The MS Disease Course and How It's Changing

Male doctor reading something off a tablet to a patient

4 Jan 2026 | ~03:22 Engagement Time

Authors

Kalina Sanders , Neurologist & Samantha Balistreri , Physical Therapist

The Way We're Talking About MS Is Changing...

For decades, MS was grouped into familiar categories: relapsing-remitting MS (RRMS), primary progressive MS (PPMS), secondary progressive MS (SPMS), and sometimes clinically isolated syndrome (CIS). These labels helped clinicians describe the overall type of MS someone had and were important for diagnosis, treatment decisions, insurance, and long-term tracking.

But over the years, people living with MS have shared something important:

  • “My MRI is stable, but I feel like I’m getting worse.”
  • “What I experience day-to-day doesn’t match the MS type I was told I have.”
  • “I’m not having relapses, but things are gradually changing.”

Clinicians and researchers have heard you.

Across MS centers, academic research, and community programs, the field is shifting toward a more dynamic, real-time way of describing MS—one that blends the biology of inflammation and progression with your lived experience. The shift better recognizes that MS is not a static condition. Your disease course can—and often does—change over time.

A Note on Terminology: What's Staying, What's Evolving

The traditional categories (RRMS, PPMS, SPMS, CIS) are no longer viewed as the best way to understand what MS is doing right now.

Here’s what’s happening across the MS community:

  1. Longstanding labels (RRMS, PPMS, SPMS, CIS) still exist—for now.
    These categories remain part of diagnosis and medical records. Many MS providers, insurers, and educational resources still use them. Adoption of new terminology across the entire MS ecosystem takes time.
  2. BUT the field is clearly moving toward describing MS by its current behavior rather than its category.
    This reflects the newest understanding of MS biology and aligns much more closely with what people actually experience day-to-day.
  3. Expect a long transition period.
    Different providers will adopt this approach at different speeds. Some already use this model routinely; others may take longer to fully shift their language and practice.

A More Accurate, Personalized Description of MS: Activity, Worsening, and Progression

Instead of relying only on the old labels, experts now ask two key questions to understand your MS in real time:

  1. Is your MS active?
    Are there new MRI lesions?
    Have you had a relapse or new symptoms?
  2. Are your symptoms worsening?
    Did you not fully recover from your recent relapse?
    Are your worsening symptoms temporary or situational?
  3. Is your MS progressing?
    Are there gradual changes in walking, balance, fatigue, or thinking—even without a relapse or new lesions?

These three dimensions—activity, worsening, and progression—combine to paint a much fuller and more accurate picture of how MS is affecting you right now, not just what your MRI shows or which category you were assigned years ago.

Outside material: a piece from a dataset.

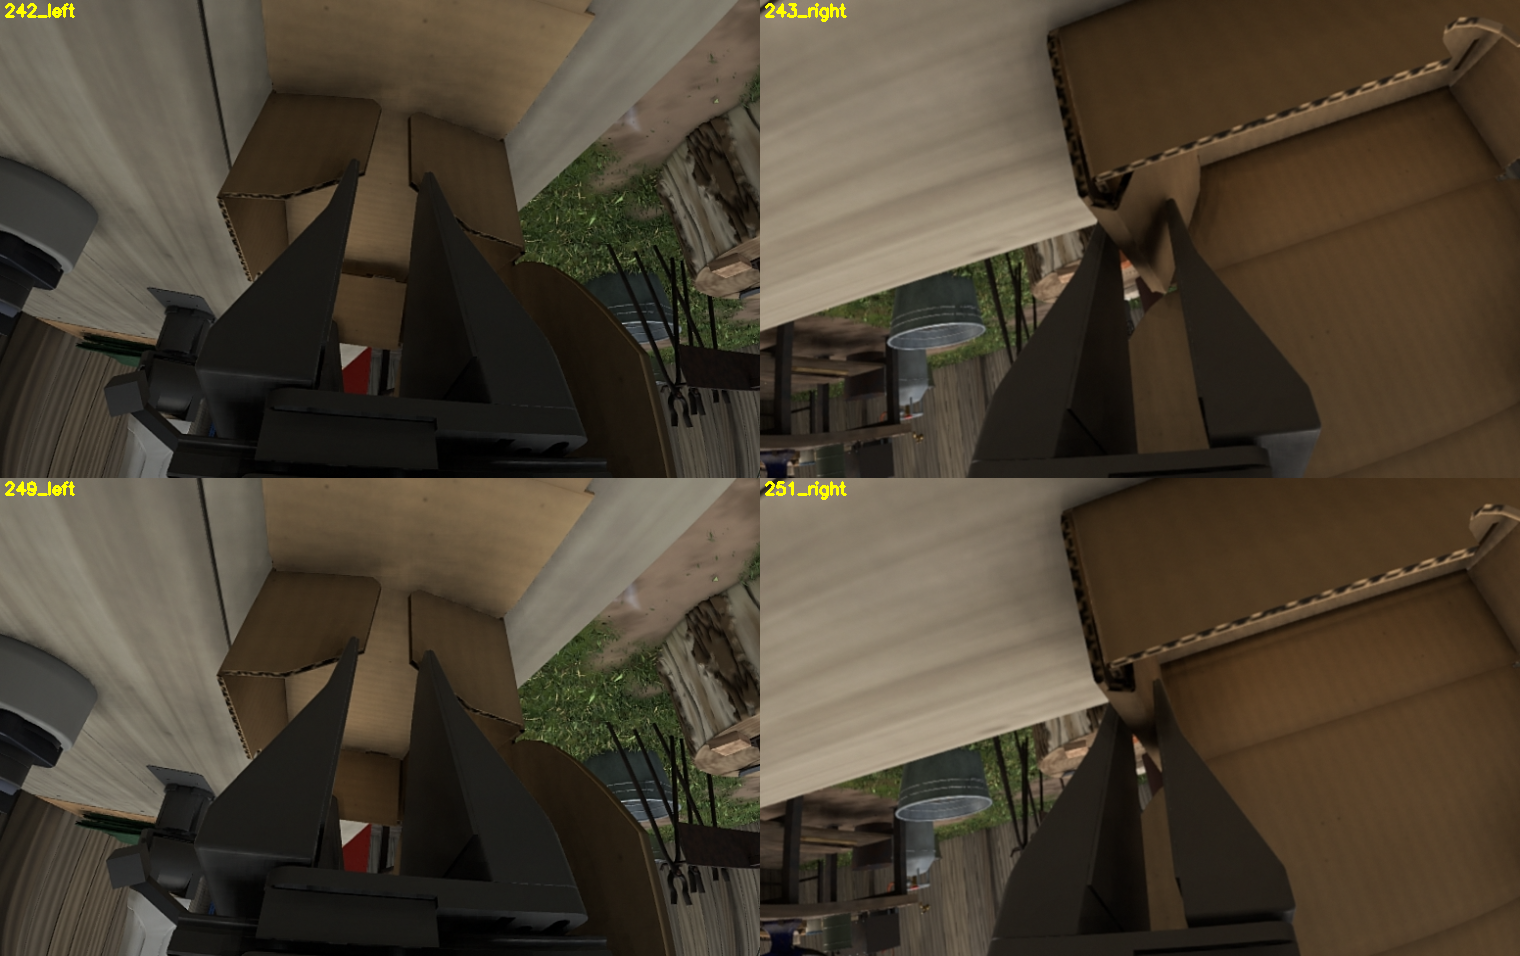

A Simple Way to Visualize This New Approach

Why This New Model Matters

  1. It validates your experience.
    Your MRI may say “stable,” while your body says “something is changing.” This model recognizes both components as real and important.
  2. It improves communication and shared decision-making.
    This leads to clearer conversations with your provider and more personalized treatment plans.
  3. It guides better treatment decisions.
    Knowing whether your MS is active or progressing helps you and your team decide:
    · Whether to stay on, switch, or step down from medications
    · When to be more proactive with rehabilitation, exercise, or symptom management
    · How to address cognitive or mood changes early
  4. It focuses on you—your function, your symptoms, your goals.
    This modern model connects your daily lived experience with clinical tools, helping you stay active, engaged, and empowered.

What This Means Moving Forward

The MS field is in a period of transformation. You may hear both old and new terminology for years to come. What’s most important is:

  • You understand the new framework
  • You can use it to describe what you’re experiencing
  • You feel confident discussing it with your MS care team

Our goal in this series is to discuss the different MS disease courses and to help you bridge the gap between older categories and this more personalized, evolving view of MS.